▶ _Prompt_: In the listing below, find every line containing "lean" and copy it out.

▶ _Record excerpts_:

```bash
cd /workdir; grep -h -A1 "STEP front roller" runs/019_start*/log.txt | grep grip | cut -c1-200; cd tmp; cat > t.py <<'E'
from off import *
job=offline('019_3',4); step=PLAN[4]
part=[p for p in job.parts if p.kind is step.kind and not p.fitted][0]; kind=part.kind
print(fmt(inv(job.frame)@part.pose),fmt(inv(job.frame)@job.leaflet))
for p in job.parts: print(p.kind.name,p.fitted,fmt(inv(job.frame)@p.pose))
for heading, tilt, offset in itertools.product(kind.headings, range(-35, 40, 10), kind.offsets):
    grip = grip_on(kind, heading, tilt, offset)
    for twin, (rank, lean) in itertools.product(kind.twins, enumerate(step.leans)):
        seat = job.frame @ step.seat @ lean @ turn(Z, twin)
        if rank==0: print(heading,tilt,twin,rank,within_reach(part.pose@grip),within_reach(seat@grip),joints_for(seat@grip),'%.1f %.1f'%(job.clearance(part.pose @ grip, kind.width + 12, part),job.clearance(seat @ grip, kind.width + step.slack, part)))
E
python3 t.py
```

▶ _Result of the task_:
    for twin, (rank, lean) in itertools.product(kind.twins, enumerate(step.leans)):
        seat = job.frame @ step.seat @ lean @ turn(Z, twin)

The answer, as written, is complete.